But much of the hidden cam porn, and even rape porn, circumvents this vague definition of obscenity because genitals are not captured on camera.
Despite government efforts to censor websites and curb ‘obscenity,’ sex crimes involving cameras, not just spycams, have been on the increase. The number of such crimes have more than quadrupled from just over 1,100 in 2010 to more than 5,000 cases in 2016, according to the National Police Agency.
Ha Yena argues that the vagueness of the law, coupled with a lack of awareness of online sex crimes, make the police less than helpful to victims.
When DSO showed spycam porn to the police, on behalf of the victims that came to the organization seeking help, a police officer simply said that the footages may have been “set up” to resemble rape and hidden camera recordings, said Ha.
“We do see many articles saying the police reacts tepidly and inappropriately. But there has not been any precise case of complaint nor requests to punish police inaction. So I’d say it’s a mere accusation, unconfirmed by facts,” said Won In-hak, an officer from the Sexual Violence Department in the National Police Agency.

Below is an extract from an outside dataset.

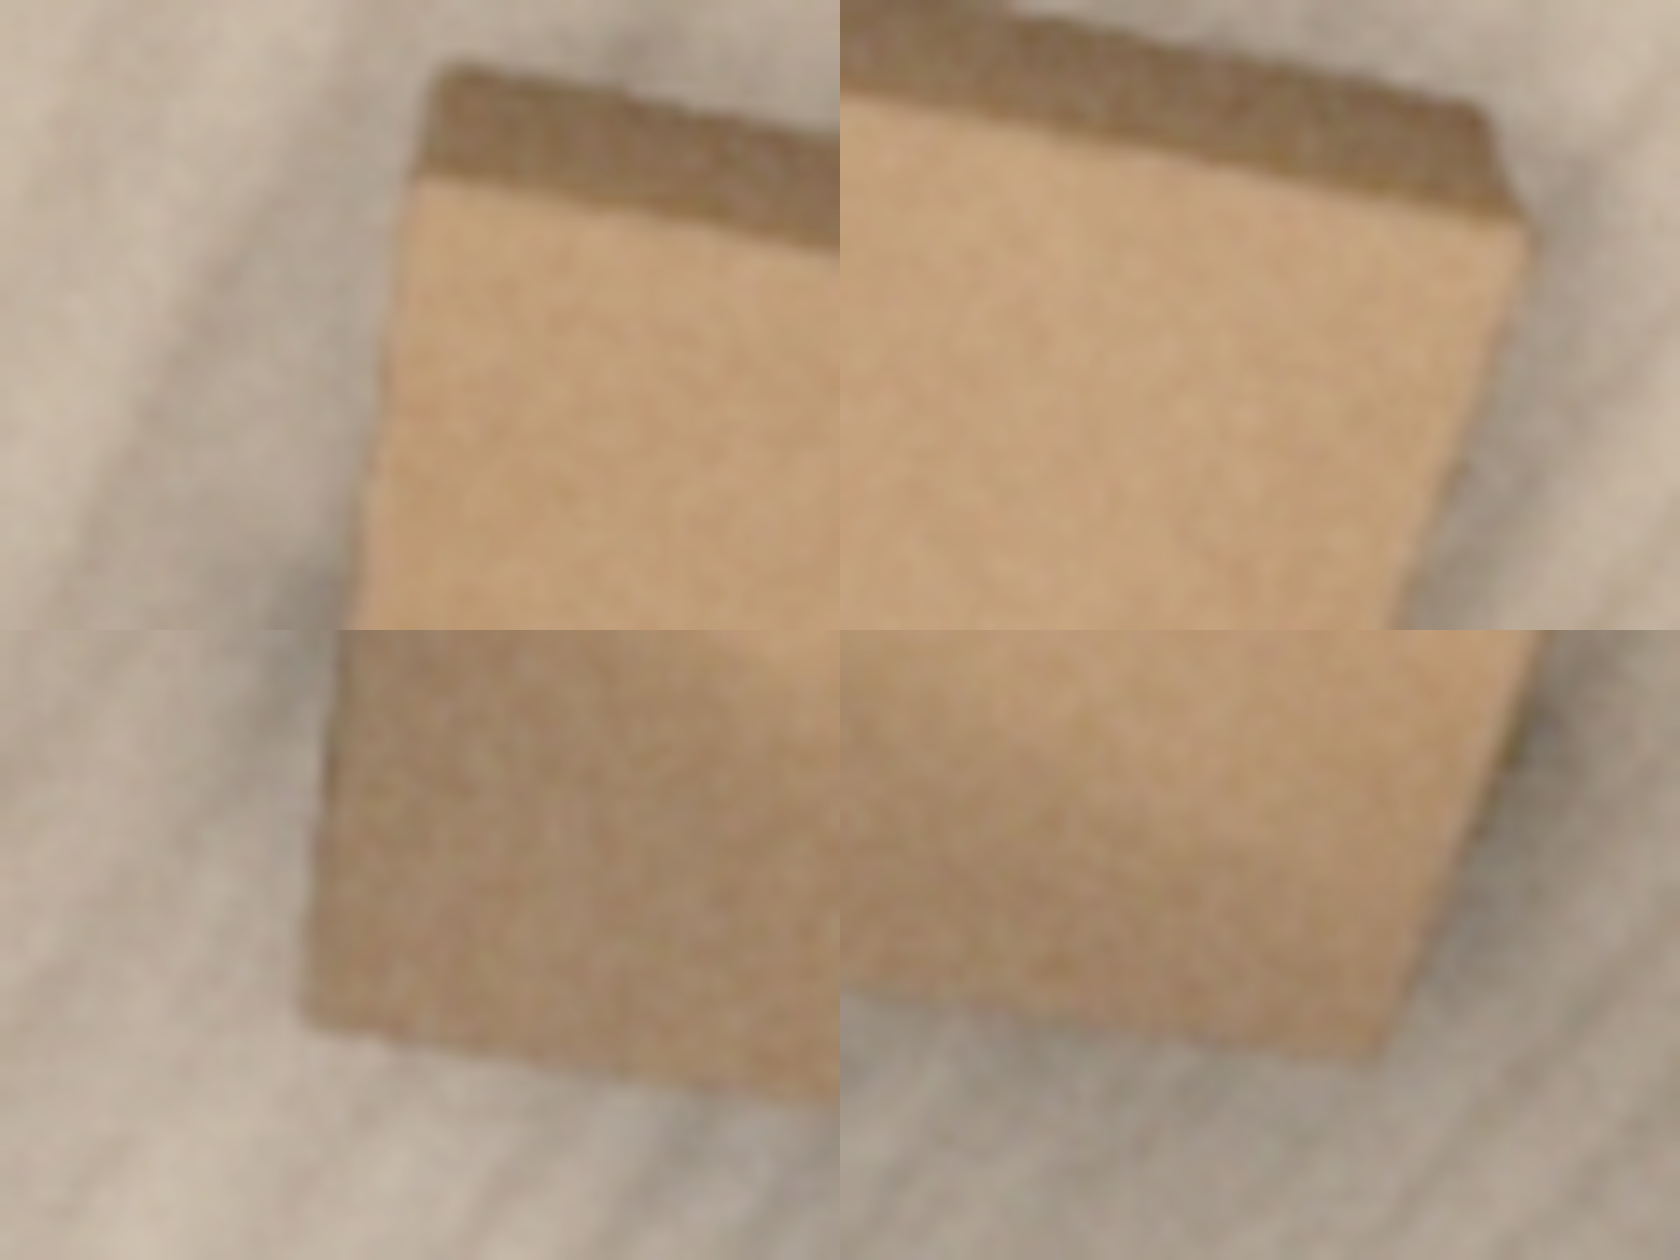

Won said that victims of digital sex crime should come forward and report the case if the police had been unhelpful.
Big Money
Hidden cam porn is potentially a hugely profitable business. Porn sites abound in ads for prostitution, date rape drugs and gambling. Ha says these ads bring in “tens of thousands of dollars each month.” This amount hasn’t been independently confirmed.
Porn site owners avoid detection by cashing out their revenues in cryptocurrencies like Bitcoin. Soranet used this tactic until it closed last year, and the anonymous owners have been on the run ever since.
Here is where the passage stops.